Friday 7 April 2017

5th Sunday of Lent Year A 2017

From this Sunday onwards, the Crucifix and all images or statues are covered from until Good Friday where the Cross will be unveiled and just before Easter Vigil, the veils will be removed from images and statues. As we knock on heaven's door and the Gospel gives us the "sign before the Sign". Apart from the obvious catechumenal moment, what significance can we attach to the raising of Lazarus?

No other Gospel carries this event but John. In terms of veracity, occurence might be considered a criterion because of multiple attestations for the same event can be found in different literary genres. In the case of John's Gospel, the credibility of this event is not based on multiple attestations but rather the description of an inconvenient fact. A normal response to an emergency is that one would drop everything and proceed to address the situation. In this case, instead of rushing to assist a dying friend, Jesus deliberately delayed His departure for Bethany. For John, this delay which allowed for the raising of Lazarus was taken to be an anticpation of Christ's own Resurrection. Thus, a sign before the Sign.


Often enough when I attend a wake where a simple service is conducted, one of the readings used is this same Gospel we heard moments ago. How does one reconciles the sad reality of a lifeless body in the coffin, that will never come back to life, with the ecstatic joy of seeing a bound mummy walking out of a sepulchre? A way to bridge this chasm is to emphasise a fact omitted by the Gospel.


Lazarus died, again.

If not soon enough, perhaps at a ripe old age.

The raising of Lazarus is NOT the Resurrection. One can possibly characterise it as a reanimation of a lifeless corpse. He came back to life but not to everlasting life. We instinctively desire an everlasting life, not the reanimation granted to Lazarus.

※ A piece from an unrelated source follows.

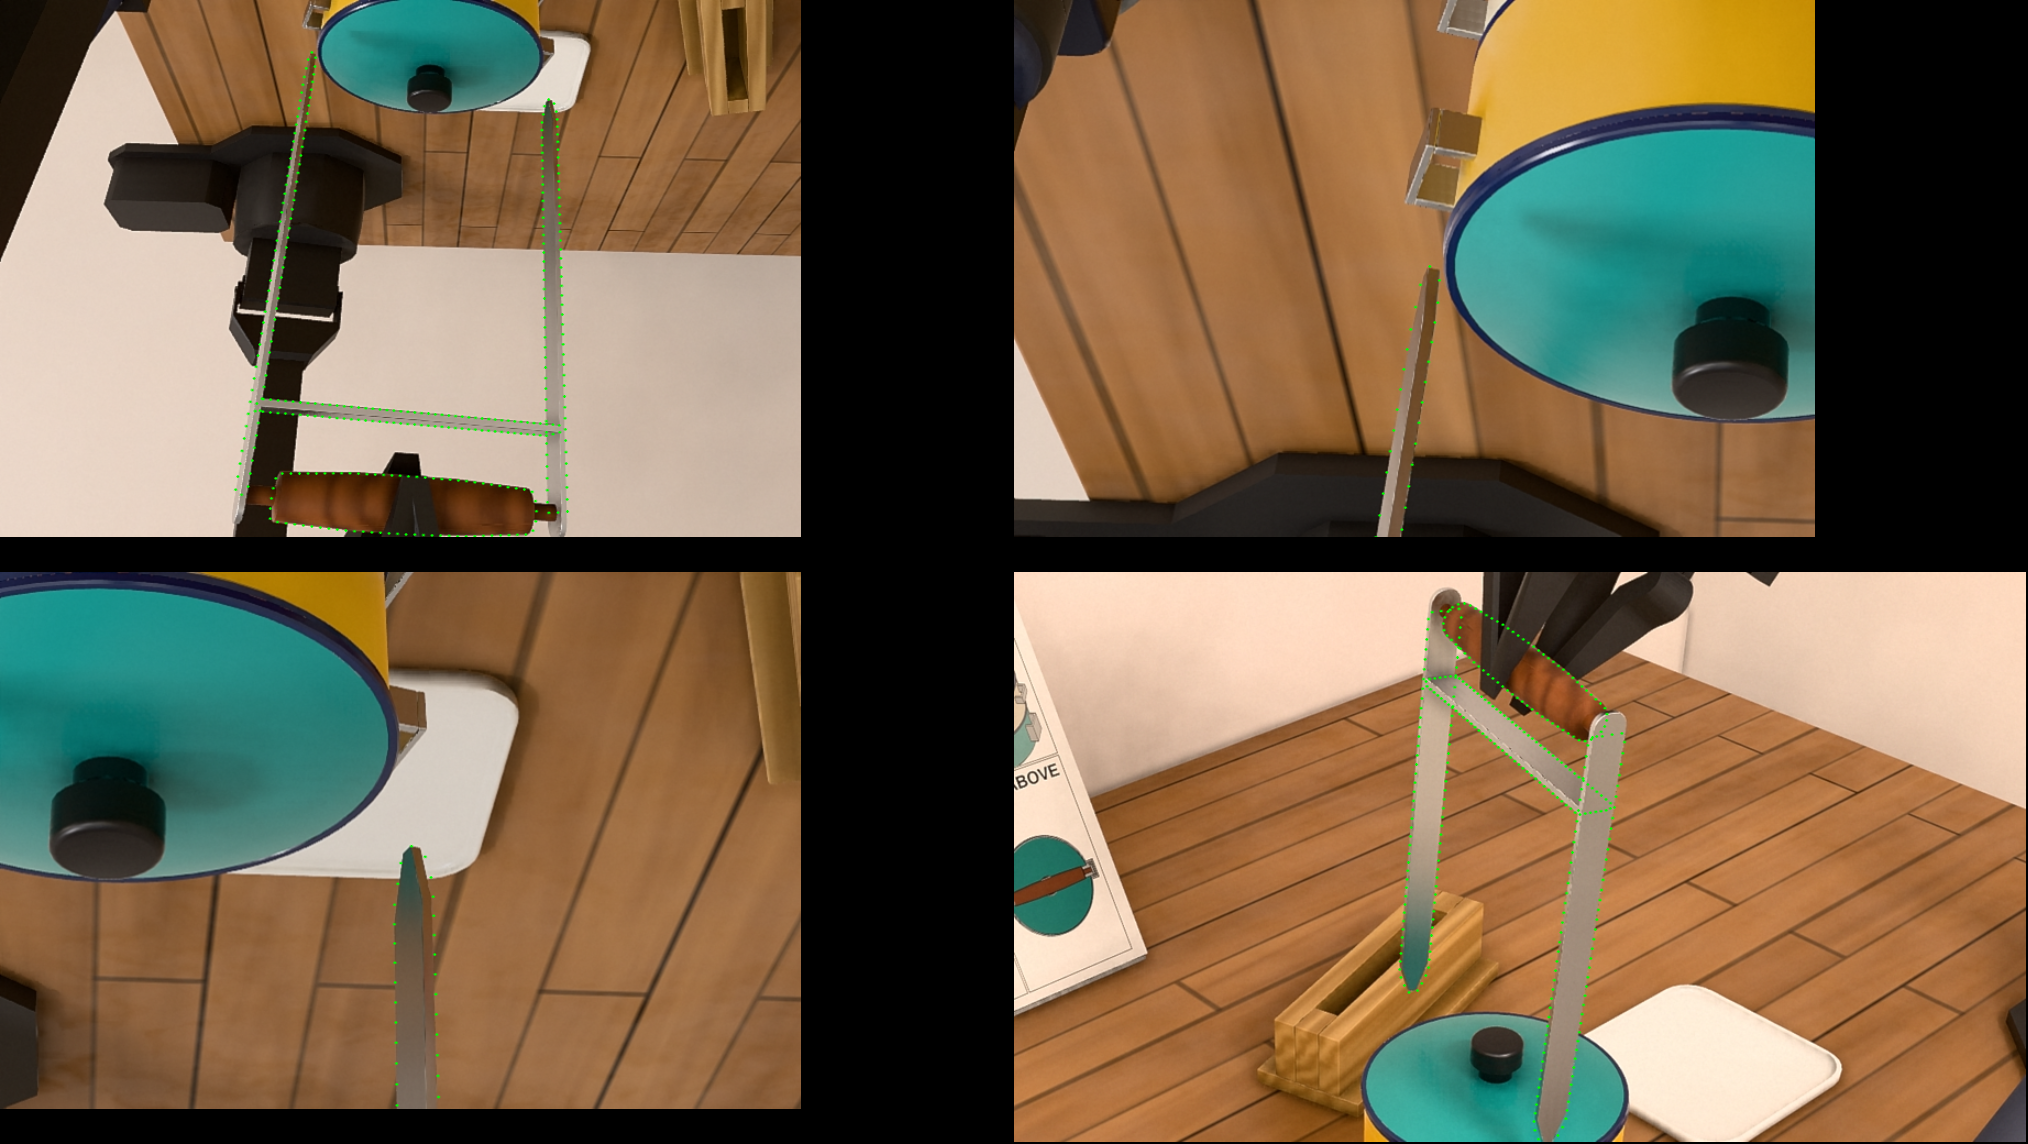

And this enthusiasm for everlasting life is best illustrated by the possibility afforded to those who can afford cyrogenics. Recently, a 14-year old UK girl suffering and dying from a rare form of cancer won the right to have her body cryogenically frozen after death in anticipation of a potential future cure.


She is perhaps an extreme case of what appears to be our present obsession--eternal youthfulness--an expression of the innate desire for immortality. We all want eternal life but we want it in our own terms, right here and right now. But, the truth is temporality and eternity are mutually exclusive. Built into temporality is the unescapable sell-by-date expiry. Even in a perfect universe untainted by sin, temporality has a corroding effect on existence. With time, things come to pass.


The prospect of bringing a lifeless corpse like Lazarus or reanimating the cancer-stricken girl from a cryogenic stasis is exhilarating surely. However, the best state to describe Lazarus is this: almost paradise which means it is not paradise.


The prayer inserted into a funeral Mass gives us an indication of how paradise is to be conceived.


Remember your servant whom you have called from this world to yourself. Grant that he (she) who was united with your Son in a death like his, may also be one with him in his Resurrection, when from the earth he will raise up in the flesh those who have died, and transform our lowly body after the pattern of his own glorious body.


We should never confuse almost paradise to be paradise. Our vision must be cast beyond the temporal to the eternal where we shall see God for who He is. Lazarus may not be paradise but nevertheless he is an invitation to life by no less than our Lord and Saviour. "Untie him and let him go free" is a summons to live not for the moment but for the right moment. There is a catchy tune by One Republic. I LIVED. If you watch the video associated with this tune, it makes sense. It is dedicated to a cystic fibrosis boy living a breath away from death. Out of this video context, the chorus (bold and italics) pulsates with Carpe diem urging one to seize the day and live. 


For those who are interested, the lyric goes like this


Hope when you take that jump

You don't feel the fall
Hope when the water rises
You built a wall
Hope when the crowd screams out
It's screaming your name
Hope if everybody runs
You choose to stay
Hope that you fall in love
And it hurts so bad
The only way you can know
You give it all you have
And I hope that you don't suffer
But take the pain...
Hope when the moment comes
You'll say
I...I did it all
I...I did it all
I owned every second that this world could give
I saw so many places
The things that I did
Yeah, with every broken bone
I swear I lived
….

"I did it all" screams a kind of present, a carpe diem that seizes the now. It makes sense because we dread a less than perfect existence, an implication that we have lost out. But, if you think about it, carpe diem for all its gallantry in the face of peril is closer to the disquiet of death than it is to the bravery for life. Underlying that philosophy is firstly, the uncertainty that there is nothing beyond this life and if you have not done it all, you are nobody. Secondly, it may be more than a desire to live because to "own every second this world could give" hints at a rebellious rail against what is perceived to be a tight-fisted God who is penurious in the gifting of life, so much so that one needs to grab it because He is mean.


However, if Lazarus exiting the cave is anything to teach us, Jesus' command to untie him and to let him go free is a summons to live not just the moment but to seize every right moment: in preparation for the Resurrection, for life everlasting.